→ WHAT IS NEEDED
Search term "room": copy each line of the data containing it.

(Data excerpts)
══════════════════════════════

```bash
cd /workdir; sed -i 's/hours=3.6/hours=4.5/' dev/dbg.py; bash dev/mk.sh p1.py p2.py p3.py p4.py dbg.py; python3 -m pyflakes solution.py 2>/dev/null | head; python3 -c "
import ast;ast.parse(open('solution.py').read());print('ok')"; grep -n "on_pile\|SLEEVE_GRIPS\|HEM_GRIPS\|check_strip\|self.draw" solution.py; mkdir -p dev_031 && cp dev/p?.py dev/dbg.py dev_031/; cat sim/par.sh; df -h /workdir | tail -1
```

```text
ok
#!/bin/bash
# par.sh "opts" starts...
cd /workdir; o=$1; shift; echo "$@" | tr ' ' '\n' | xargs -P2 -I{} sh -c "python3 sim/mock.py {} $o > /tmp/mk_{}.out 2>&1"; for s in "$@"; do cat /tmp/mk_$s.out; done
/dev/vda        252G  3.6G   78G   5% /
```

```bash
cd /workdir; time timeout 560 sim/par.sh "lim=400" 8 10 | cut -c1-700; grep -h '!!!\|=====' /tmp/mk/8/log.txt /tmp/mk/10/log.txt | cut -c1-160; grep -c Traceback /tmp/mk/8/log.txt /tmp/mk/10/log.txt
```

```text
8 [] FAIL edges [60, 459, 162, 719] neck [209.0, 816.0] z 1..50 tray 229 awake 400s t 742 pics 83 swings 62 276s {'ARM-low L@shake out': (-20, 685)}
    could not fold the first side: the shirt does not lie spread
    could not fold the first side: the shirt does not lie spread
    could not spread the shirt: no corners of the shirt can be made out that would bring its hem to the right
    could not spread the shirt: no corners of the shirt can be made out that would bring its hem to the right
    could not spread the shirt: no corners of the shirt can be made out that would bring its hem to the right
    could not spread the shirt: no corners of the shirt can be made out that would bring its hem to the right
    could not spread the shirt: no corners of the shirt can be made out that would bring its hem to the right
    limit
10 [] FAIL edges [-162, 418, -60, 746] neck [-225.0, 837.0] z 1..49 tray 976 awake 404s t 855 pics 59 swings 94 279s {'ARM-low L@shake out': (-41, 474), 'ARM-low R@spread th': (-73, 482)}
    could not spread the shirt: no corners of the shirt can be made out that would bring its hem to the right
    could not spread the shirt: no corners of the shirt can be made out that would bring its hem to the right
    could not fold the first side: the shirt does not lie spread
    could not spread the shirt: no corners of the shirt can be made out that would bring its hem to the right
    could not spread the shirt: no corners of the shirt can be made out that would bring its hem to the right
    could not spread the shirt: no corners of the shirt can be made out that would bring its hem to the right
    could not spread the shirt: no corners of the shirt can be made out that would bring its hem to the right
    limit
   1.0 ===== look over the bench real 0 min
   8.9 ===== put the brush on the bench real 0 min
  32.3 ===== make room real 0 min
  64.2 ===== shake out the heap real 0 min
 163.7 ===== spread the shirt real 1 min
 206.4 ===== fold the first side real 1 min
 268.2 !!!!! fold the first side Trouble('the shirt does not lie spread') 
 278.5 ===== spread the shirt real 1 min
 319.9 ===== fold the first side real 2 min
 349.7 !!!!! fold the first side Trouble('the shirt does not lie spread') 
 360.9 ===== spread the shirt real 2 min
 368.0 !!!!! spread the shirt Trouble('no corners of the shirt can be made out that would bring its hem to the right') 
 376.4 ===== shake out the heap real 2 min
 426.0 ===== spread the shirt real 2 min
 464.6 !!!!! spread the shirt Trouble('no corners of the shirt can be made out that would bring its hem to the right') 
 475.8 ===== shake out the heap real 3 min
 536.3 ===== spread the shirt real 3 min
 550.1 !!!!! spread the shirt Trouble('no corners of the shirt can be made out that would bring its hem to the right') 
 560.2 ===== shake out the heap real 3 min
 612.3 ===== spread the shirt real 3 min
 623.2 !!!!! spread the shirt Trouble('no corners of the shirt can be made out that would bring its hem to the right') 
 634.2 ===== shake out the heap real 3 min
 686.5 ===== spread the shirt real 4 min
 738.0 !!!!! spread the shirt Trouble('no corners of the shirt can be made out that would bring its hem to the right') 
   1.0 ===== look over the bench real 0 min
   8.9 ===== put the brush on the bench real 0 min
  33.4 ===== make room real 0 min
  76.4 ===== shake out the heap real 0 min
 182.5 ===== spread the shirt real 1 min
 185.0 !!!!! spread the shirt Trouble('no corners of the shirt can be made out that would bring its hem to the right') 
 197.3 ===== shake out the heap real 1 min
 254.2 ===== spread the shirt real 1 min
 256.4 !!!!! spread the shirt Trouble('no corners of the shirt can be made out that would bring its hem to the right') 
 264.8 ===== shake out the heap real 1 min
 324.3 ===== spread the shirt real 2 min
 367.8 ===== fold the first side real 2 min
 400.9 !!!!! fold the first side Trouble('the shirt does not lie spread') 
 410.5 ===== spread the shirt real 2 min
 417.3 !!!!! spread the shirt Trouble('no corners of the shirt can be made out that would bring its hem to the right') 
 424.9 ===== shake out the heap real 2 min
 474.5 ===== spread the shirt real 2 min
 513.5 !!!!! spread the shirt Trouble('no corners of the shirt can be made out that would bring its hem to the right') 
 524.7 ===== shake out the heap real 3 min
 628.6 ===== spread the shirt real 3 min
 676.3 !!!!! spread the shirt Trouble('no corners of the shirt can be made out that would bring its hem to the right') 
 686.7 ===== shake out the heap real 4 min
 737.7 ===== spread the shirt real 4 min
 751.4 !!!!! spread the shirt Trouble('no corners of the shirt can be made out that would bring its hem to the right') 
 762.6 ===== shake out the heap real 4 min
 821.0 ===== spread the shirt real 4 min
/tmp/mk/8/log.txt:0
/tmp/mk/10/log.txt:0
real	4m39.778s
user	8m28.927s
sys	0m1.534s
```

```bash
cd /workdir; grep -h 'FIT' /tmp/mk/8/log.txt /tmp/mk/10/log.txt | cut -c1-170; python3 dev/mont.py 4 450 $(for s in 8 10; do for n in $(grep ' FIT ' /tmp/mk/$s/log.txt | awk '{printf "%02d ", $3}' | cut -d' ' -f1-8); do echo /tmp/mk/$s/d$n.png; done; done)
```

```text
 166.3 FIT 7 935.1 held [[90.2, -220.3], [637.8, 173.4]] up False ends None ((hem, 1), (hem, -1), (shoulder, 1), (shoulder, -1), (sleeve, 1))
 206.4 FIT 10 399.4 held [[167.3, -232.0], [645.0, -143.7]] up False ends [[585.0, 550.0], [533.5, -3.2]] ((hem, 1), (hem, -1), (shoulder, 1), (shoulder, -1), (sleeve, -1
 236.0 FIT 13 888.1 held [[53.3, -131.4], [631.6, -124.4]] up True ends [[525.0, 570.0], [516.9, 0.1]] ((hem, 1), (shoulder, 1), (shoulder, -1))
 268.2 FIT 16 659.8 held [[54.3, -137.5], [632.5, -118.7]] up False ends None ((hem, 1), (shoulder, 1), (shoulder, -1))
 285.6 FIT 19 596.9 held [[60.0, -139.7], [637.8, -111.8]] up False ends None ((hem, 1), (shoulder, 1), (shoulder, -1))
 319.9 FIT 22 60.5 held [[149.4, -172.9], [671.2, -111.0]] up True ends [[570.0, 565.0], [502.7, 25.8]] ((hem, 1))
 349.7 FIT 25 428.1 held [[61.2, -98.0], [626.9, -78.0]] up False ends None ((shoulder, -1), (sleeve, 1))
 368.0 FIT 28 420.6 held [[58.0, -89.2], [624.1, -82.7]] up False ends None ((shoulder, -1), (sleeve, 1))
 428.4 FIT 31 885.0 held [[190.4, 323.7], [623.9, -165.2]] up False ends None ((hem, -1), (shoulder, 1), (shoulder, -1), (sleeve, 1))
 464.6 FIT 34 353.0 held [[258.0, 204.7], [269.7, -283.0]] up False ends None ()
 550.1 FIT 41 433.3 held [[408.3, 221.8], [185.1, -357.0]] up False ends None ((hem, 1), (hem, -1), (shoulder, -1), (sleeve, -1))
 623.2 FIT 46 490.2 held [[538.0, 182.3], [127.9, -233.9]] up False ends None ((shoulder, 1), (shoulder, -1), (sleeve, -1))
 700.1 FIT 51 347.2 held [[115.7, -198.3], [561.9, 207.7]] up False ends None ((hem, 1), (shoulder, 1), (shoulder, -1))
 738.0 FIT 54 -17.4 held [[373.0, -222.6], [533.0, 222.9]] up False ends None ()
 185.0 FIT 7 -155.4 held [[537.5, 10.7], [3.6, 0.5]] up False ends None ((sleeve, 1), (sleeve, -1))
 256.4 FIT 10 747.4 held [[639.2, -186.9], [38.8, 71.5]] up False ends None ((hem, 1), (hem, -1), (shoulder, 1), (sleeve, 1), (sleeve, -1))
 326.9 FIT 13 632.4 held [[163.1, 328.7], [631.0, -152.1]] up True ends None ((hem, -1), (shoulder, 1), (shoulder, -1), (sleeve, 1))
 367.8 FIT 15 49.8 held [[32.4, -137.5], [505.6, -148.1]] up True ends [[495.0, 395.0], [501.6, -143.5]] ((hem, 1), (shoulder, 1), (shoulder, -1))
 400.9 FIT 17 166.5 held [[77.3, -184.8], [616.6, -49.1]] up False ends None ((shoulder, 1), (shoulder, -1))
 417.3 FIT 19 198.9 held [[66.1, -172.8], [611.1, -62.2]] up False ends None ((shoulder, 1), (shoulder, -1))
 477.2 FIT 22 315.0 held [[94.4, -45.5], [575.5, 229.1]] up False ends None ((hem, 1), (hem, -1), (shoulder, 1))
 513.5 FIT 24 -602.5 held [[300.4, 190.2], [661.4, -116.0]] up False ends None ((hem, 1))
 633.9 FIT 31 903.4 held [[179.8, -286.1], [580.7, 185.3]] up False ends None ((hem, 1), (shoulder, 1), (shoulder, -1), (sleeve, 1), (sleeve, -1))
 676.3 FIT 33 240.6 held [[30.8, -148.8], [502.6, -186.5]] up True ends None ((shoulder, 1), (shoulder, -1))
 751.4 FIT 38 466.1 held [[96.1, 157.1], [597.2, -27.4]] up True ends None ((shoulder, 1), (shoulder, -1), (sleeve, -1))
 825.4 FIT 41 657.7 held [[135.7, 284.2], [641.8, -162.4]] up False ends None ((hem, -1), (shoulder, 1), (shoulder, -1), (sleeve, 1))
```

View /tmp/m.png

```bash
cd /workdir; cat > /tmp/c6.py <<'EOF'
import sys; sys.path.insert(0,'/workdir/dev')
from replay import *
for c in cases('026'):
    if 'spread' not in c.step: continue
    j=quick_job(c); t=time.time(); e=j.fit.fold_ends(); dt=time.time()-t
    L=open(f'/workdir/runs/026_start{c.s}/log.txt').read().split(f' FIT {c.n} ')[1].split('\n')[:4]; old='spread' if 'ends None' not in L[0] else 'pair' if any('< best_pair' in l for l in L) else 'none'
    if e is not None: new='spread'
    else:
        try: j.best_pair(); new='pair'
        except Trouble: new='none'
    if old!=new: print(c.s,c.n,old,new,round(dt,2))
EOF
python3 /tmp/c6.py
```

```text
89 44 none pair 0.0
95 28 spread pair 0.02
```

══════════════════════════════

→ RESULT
  32.3 ===== make room real 0 min
  33.4 ===== make room real 0 min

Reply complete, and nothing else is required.